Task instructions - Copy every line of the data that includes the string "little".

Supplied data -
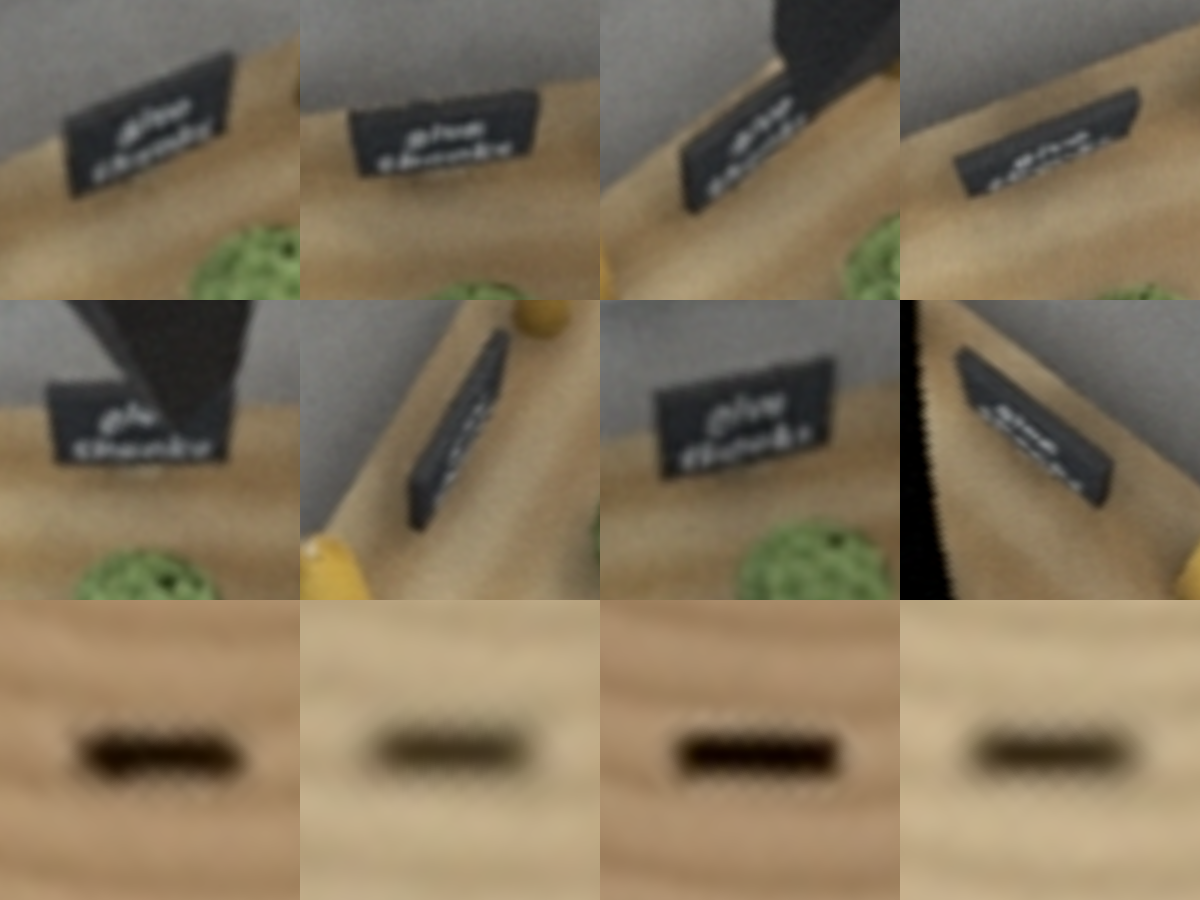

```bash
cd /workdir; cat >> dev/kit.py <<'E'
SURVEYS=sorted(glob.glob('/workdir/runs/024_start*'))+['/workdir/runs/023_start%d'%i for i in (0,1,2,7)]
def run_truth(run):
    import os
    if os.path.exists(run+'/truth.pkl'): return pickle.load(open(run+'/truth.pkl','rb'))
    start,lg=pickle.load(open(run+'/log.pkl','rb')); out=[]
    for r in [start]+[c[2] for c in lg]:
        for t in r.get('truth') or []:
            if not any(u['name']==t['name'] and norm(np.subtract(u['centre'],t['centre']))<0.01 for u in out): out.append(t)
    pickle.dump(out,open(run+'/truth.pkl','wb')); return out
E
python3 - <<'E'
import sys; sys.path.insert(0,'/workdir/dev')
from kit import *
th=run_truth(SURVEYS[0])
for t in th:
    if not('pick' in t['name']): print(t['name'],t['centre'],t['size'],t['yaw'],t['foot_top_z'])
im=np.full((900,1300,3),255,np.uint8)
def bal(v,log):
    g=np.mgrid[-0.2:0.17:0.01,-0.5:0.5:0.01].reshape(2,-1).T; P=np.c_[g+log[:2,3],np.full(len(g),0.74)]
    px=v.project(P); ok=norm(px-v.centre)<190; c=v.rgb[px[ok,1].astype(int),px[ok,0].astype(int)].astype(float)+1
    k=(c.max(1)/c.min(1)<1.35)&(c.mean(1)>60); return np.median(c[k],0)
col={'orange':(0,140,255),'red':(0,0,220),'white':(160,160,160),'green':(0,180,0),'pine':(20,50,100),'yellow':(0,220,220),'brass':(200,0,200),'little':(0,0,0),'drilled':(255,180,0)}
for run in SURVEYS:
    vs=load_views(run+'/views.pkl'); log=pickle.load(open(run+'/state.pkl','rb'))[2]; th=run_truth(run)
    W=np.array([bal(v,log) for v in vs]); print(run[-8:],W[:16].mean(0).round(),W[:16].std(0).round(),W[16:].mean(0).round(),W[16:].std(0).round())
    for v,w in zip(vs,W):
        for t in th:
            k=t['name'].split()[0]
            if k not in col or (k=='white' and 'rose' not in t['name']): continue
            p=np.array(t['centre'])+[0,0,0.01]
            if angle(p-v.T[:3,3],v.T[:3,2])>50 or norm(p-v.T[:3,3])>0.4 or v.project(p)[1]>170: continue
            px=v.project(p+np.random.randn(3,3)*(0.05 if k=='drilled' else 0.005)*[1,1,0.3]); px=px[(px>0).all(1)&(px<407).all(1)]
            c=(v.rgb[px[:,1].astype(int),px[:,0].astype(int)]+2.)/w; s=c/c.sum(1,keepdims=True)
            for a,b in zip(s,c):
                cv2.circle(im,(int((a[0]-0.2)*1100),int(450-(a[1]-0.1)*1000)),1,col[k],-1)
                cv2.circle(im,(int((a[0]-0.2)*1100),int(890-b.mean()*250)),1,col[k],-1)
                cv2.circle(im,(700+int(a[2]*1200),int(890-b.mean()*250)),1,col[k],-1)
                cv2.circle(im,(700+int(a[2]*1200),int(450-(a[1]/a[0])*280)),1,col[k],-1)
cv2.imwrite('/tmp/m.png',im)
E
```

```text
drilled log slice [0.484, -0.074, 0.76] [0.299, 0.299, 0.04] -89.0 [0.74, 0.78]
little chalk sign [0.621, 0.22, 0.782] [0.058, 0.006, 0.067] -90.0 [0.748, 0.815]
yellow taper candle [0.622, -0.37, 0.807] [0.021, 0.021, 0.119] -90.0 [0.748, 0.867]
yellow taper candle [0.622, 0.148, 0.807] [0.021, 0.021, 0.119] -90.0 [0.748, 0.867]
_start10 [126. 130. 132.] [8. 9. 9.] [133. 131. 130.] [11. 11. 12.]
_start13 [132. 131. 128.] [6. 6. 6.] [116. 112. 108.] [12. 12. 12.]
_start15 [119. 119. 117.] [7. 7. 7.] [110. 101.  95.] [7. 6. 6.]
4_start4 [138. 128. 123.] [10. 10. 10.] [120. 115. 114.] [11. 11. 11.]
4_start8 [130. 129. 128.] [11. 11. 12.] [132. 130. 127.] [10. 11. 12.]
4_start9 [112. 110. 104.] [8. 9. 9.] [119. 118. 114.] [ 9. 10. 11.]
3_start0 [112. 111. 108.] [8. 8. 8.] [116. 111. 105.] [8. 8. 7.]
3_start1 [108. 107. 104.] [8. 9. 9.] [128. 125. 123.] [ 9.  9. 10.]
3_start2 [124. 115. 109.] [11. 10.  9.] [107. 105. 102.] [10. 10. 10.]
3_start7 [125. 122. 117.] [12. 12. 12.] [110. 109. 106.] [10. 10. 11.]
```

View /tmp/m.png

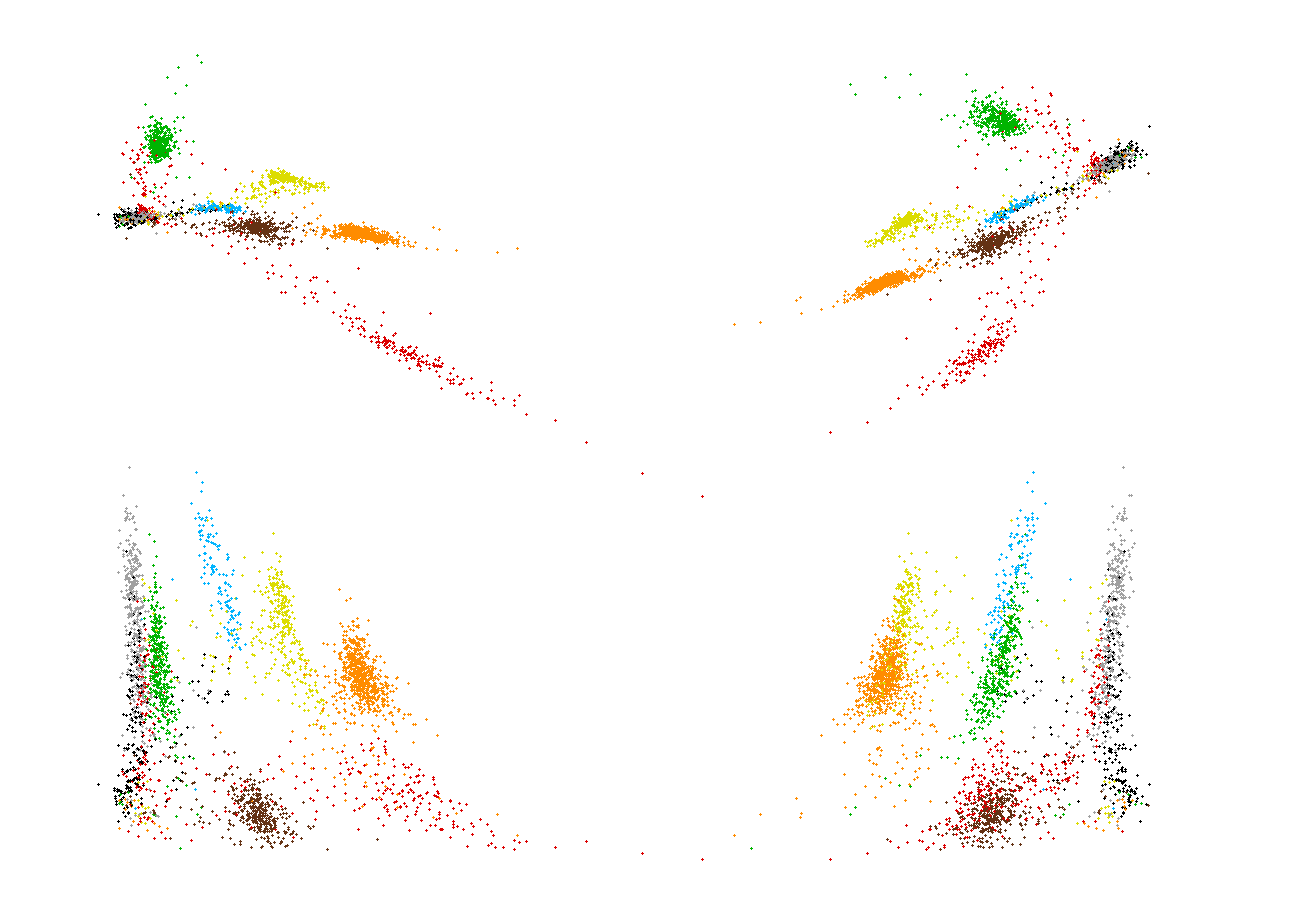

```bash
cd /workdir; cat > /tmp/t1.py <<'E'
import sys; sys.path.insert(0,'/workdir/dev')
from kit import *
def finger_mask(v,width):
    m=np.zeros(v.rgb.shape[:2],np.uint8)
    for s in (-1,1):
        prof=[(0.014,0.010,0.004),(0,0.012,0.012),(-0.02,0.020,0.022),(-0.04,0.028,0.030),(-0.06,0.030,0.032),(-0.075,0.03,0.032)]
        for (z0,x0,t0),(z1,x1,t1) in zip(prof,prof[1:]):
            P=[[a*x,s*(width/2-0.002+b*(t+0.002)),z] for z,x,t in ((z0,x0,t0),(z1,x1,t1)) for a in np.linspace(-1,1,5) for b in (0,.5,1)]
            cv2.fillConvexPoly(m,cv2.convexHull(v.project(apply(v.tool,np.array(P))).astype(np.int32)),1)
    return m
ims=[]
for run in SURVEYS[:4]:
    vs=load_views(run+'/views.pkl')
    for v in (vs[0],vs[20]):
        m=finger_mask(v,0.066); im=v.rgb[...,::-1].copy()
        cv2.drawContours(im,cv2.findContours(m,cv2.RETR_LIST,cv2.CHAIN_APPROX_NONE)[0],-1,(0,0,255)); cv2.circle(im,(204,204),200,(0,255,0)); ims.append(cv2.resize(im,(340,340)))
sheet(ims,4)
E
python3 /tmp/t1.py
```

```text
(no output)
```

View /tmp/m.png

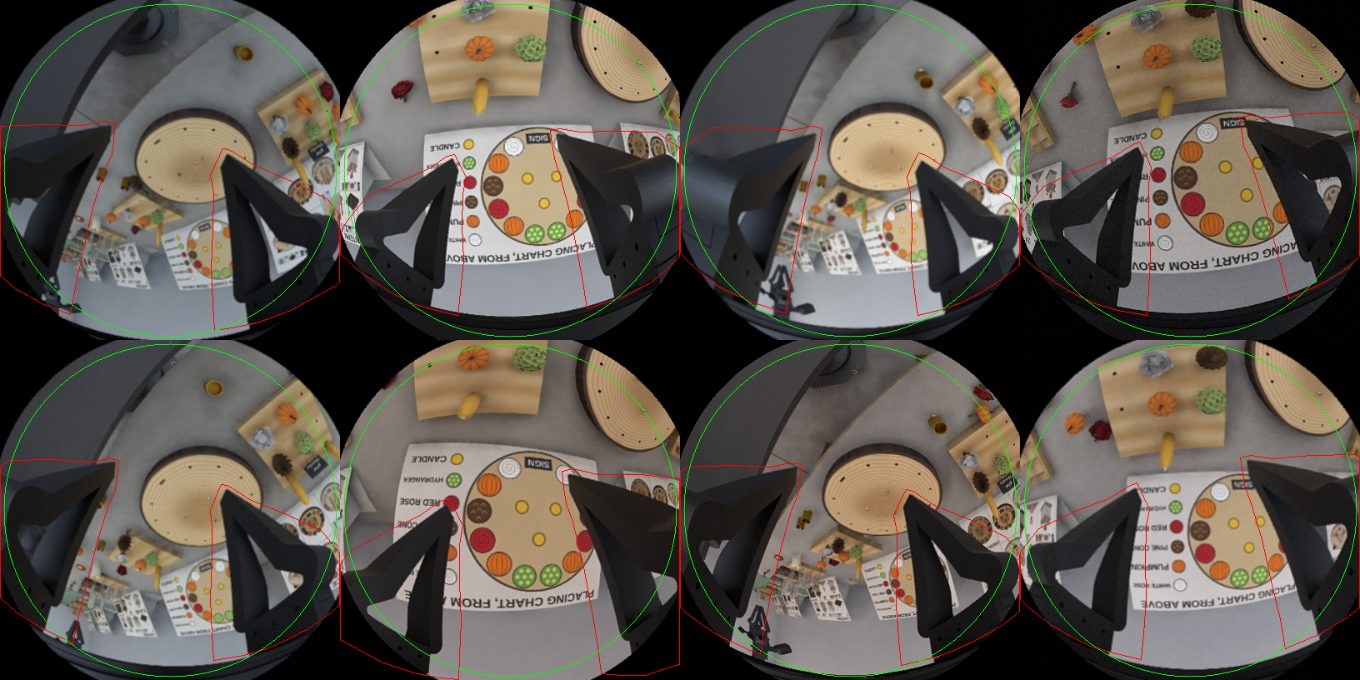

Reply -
col={'orange':(0,140,255),'red':(0,0,220),'white':(160,160,160),'green':(0,180,0),'pine':(20,50,100),'yellow':(0,220,220),'brass':(200,0,200),'little':(0,0,0),'drilled':(255,180,0)}
little chalk sign [0.621, 0.22, 0.782] [0.058, 0.006, 0.067] -90.0 [0.748, 0.815]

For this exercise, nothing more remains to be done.